Patient cohort
During a two-year period (2018-2019), 162 patients with a clinically suspected genetic condition were referred to our laboratory for WES. The cohort comprised of 57 children <5 years old (35.2%), 74 adolescents (5-18 years) (45.7%) and 31 adults (19.1%). Males (n=83) and females (n=79) were equally represented and within all age groups. The primary reasons for referral, included neurodevelopmental abnormalities (developmental delay, intellectual disability, growth deficiency etc.) and concerned 47 cases (29%). Twenty-nine cases (18%) were referred for skeletal & connective tissue abnormalities, and 24 cases (15%) for congenital anomalies/syndromic features (Figure 1). The remaining 62 cases were referred for various reasons as presented in Figure 1 where “others” comprise of patients with endocrine, immune, sex or hematological abnormalities and a germline tumor case. Nine (out of 162) patients had a negative result with array-CGH analysis prior to WES.

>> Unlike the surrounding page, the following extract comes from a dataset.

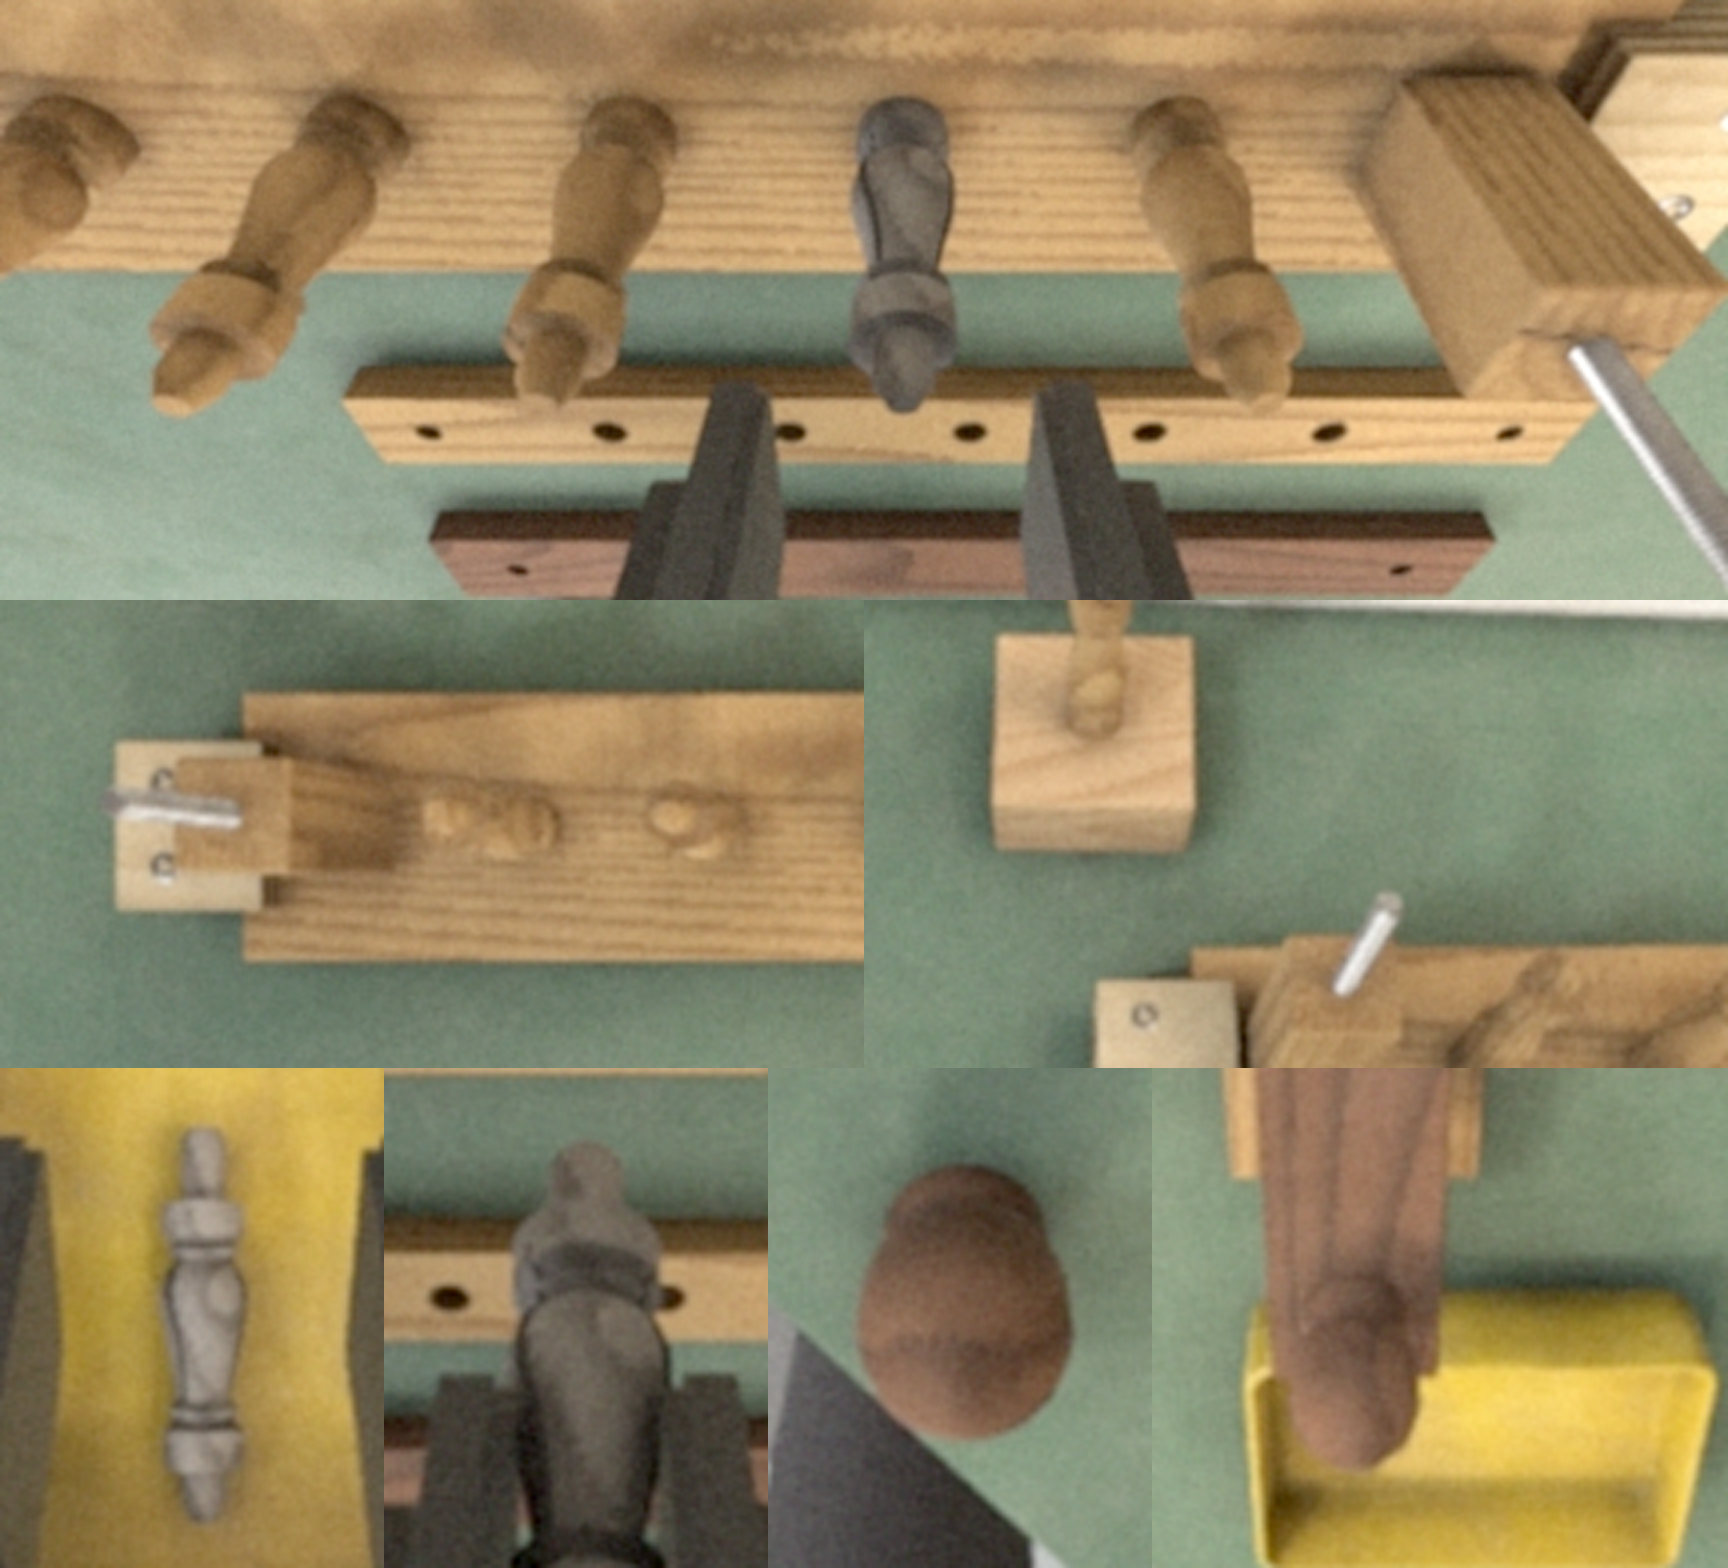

In Greece, the cost of WES is not reimbursed by the Greek National Health System or private insurance companies. To minimize the expense for the patients and their families, WES was offered only for the probands, followed by targeted Sanger sequencing of parental/familial samples as and when appropriate for the evaluation of family segregation for likely pathogenic and causative variants.
Written informed consent prior to all tests were provided by the patients and/or their parents/legal guardians after extensive clinical evaluation and counseling by relevant medical specialists (Clinical Geneticists, Pediatricians, Neurologists, Cardiologists and others). All samples were given a unique patient code and all data was processed and stored according to the guidelines of the General Data Protection Regulation (GDPR).